Tout chargé de faisceaux, de sceptres, de couronnes,
Ce vaste ravisseur d’empires et de trônes
Ne put usurper un tombeau.
Tombé sous la main qui châtie,
L’Europe le fit prisonnier ;
Premier roi de sa dynastie
Il en fut aussi le dernier.
Une île où grondent les tempêtes
Reçut ce géant des conquêtes,
Tyran que nul n’osait juger,
Vieux guerrier qui, dans sa misère,
Dut l’obole de Bélisaire
À la pitié de l’étranger.
Loin du saint monument qu’il se promit naguère,
C’est là que, dépouillé du royal appareil,
Il dort enveloppé de son manteau de guerre,
Sans compagnon de son sommeil.
Et tandis qu’il n’a plus de l’empire du monde
Qu’un noir rocher battu de l’onde,
Qu’un vieux saule battu du vent,
Un roi longtemps banni, qui fit nos jours prospères,
Descend au lit de mort où reposaient ses pères
Sous la garde du Dieu vivant.
C’est qu’au gré de l’humble qui prie,
Le Seigneur, qui donne et reprend,
Rend à l’exilé la patrie,
Livre à l’exil le conquérant !
Dieu voulait qu’il mourût en France
Ce roi si grand dans la souffrance,
Qui des douleurs portait le sceau,
Pour que, victime consolée,
Du seuil de son noir mausolée
Il pût voir encor son berceau.
Oh ! qu’il s’endorme en paix dans la nuit funéraire !
N’a-t-il pas oublié ses maux pour nos malheurs ?
Ne nous lègue-t-il pas à son généreux frère
Qui pleure en essuyant nos pleurs !
N’a-t-il pas, dissipant nos rêves politiques,
De notre âge et des temps antiques
Proclamé l’auguste traité ?
Loi sage qui, domptant la fougue populaire,
Place au-dessus de tous un maître tutélaire
Esclave de leur liberté.
Sur nous un Roi chevalier veille :
Qu’il conserve l’aspect des cieux !
Que nul bruit de longtemps n’éveille
Ce sépulcre silencieux !
Hélas ! le démon régicide
Qui, du sang des Bourbons avide,
Paya de meurtres leurs bienfaits,
A comblé d’assez de victimes
Ces murs dépeuplés par des crimes
Et repeuplés par des forfaits !
Qu’il sache que jamais la couronne ne tombe !
Ce haut sommet échappe à son fatal niveau.

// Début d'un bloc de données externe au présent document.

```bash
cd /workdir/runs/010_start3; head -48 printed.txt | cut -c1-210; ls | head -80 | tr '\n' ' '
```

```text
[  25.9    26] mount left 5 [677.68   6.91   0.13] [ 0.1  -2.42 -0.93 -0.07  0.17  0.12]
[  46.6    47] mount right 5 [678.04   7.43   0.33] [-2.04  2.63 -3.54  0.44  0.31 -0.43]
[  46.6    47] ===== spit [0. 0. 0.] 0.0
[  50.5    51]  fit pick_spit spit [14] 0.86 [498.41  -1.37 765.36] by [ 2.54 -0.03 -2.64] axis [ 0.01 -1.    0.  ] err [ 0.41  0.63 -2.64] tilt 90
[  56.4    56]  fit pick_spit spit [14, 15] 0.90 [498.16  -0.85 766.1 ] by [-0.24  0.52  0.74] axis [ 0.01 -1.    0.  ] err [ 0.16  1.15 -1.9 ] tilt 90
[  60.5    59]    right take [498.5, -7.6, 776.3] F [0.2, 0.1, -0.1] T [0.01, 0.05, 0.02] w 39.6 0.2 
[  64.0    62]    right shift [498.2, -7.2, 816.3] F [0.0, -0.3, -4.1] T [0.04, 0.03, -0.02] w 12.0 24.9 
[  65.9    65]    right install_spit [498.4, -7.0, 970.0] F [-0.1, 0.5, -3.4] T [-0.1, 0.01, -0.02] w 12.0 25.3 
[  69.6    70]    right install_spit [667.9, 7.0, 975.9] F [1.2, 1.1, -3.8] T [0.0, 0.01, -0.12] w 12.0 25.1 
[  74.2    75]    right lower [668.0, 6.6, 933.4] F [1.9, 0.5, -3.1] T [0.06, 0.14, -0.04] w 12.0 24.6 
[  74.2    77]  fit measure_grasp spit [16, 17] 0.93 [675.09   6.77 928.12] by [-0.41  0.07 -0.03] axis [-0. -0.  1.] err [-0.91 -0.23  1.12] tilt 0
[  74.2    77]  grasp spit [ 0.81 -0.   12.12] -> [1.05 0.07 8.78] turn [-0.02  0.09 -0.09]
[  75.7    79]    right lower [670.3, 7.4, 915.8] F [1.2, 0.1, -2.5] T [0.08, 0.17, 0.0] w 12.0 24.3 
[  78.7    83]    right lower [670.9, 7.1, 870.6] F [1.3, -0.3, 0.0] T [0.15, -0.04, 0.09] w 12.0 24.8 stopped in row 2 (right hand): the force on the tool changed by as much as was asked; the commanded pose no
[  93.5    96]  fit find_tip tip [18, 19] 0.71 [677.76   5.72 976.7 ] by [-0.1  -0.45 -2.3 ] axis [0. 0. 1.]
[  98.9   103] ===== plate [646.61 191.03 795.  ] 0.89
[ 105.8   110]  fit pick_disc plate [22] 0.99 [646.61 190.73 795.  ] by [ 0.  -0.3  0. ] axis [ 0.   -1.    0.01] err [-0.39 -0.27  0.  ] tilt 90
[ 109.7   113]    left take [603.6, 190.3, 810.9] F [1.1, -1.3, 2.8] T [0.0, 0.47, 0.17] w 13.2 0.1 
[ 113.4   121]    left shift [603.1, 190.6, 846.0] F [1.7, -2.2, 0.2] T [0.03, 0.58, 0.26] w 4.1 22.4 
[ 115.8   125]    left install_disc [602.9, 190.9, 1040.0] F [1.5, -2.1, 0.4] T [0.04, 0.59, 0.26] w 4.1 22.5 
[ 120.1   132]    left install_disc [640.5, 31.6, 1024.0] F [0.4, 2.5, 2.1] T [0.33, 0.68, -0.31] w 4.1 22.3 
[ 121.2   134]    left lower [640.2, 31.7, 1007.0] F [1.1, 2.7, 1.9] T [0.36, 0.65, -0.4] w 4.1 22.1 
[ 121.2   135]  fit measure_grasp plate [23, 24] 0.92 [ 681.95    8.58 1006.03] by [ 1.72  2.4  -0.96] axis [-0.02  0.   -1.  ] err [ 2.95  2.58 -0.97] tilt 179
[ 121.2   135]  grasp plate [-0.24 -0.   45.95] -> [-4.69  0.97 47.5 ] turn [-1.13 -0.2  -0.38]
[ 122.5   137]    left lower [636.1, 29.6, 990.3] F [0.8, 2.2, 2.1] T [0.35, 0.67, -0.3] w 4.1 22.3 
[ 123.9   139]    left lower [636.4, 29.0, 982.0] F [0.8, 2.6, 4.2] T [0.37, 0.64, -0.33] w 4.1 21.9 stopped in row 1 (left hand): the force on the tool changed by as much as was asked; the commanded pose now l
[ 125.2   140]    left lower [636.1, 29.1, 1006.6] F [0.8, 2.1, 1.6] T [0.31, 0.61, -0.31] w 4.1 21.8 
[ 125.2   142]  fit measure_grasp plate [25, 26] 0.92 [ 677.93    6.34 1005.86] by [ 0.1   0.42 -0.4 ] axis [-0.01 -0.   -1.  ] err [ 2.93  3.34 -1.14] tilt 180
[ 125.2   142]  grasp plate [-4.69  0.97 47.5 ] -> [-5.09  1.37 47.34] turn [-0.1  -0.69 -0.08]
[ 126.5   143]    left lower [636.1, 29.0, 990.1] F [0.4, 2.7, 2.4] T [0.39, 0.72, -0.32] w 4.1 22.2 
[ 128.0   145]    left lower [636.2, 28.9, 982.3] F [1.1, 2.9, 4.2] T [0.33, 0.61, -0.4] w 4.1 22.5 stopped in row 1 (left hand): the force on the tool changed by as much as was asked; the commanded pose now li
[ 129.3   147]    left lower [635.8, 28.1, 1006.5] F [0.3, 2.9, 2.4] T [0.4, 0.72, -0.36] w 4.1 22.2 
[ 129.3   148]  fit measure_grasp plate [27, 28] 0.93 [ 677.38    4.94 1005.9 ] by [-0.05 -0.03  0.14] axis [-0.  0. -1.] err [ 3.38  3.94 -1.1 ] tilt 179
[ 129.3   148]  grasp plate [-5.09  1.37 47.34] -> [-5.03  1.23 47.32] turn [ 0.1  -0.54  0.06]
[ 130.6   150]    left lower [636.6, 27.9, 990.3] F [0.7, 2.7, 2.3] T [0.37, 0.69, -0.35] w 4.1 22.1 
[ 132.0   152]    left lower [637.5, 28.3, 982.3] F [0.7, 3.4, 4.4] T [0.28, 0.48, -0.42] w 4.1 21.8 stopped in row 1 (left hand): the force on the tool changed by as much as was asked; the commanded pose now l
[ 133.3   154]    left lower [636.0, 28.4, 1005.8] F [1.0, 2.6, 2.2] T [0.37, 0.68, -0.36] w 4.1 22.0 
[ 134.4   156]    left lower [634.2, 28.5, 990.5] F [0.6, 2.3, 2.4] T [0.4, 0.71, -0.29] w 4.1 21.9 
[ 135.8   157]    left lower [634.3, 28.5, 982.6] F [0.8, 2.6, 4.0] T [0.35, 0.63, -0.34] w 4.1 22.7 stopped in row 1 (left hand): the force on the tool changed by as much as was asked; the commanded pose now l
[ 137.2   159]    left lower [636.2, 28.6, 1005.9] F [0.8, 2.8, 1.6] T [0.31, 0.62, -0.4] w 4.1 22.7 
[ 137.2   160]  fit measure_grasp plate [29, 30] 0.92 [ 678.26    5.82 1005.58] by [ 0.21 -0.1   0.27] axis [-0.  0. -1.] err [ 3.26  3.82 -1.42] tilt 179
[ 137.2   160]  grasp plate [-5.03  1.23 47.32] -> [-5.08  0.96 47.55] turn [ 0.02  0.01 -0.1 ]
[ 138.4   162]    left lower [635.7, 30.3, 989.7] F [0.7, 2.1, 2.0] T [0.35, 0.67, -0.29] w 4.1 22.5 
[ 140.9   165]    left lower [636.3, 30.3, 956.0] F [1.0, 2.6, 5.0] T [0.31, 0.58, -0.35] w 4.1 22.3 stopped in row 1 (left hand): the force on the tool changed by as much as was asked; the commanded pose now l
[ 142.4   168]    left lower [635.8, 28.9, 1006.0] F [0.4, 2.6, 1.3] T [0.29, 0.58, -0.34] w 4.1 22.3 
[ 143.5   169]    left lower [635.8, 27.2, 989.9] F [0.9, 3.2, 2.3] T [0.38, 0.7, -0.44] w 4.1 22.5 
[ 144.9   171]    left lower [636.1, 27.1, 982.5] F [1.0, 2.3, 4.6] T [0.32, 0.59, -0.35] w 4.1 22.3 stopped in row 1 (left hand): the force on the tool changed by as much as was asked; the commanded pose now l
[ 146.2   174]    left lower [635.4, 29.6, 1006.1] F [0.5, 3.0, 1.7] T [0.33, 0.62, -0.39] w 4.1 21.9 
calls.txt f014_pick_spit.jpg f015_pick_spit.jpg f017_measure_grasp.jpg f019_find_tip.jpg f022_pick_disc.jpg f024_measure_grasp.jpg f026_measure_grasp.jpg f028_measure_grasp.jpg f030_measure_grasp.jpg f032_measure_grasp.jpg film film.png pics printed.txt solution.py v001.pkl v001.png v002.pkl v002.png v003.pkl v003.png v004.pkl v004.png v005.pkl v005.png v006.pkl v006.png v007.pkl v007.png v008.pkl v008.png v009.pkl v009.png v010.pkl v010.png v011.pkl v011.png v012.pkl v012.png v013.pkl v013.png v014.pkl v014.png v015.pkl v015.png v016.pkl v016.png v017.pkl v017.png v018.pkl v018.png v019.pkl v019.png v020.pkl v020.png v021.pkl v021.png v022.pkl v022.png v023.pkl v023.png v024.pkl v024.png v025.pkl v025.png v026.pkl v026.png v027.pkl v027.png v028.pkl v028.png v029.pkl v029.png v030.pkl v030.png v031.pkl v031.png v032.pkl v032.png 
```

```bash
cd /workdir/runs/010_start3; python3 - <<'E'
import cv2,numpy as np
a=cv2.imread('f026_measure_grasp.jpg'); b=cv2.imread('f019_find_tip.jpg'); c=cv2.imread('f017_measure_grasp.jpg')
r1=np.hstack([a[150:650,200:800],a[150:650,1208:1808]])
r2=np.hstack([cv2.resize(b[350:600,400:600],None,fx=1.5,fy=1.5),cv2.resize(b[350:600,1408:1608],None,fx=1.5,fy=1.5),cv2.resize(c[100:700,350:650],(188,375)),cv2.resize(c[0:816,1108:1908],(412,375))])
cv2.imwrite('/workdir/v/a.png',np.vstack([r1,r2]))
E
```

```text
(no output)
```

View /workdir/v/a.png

Le supplice où des rois le corps mortel succombe
N’est pour eux qu’un sacre nouveau.
Louis, chargé de fers par des mains déloyales,
Dépouillé des pompes royales,
Sans cour, sans guerriers, sans hérauts,
Gardant sa royauté devant la hache même,
Jusque sur l’échafaud prouva son droit suprême
En faisant grâce à ses bourreaux.
De Saint-Denis, de Sainte-Hélène
Ainsi je méditais le sort,
Sondant, d’une vue incertaine,
Ces grands mystères de la mort.
Qui donc êtes-vous, Dieu superbe ?
Quel bras jette les tours sous l’herbe,
Change la pourpre en vil lambeau ?
D’où vient votre souffle terrible ?
Et quelle est la main invisible
Qui garde les clefs du tombeau ?
Victor HUGO.
Paru dans les Annales romantiques en 1825.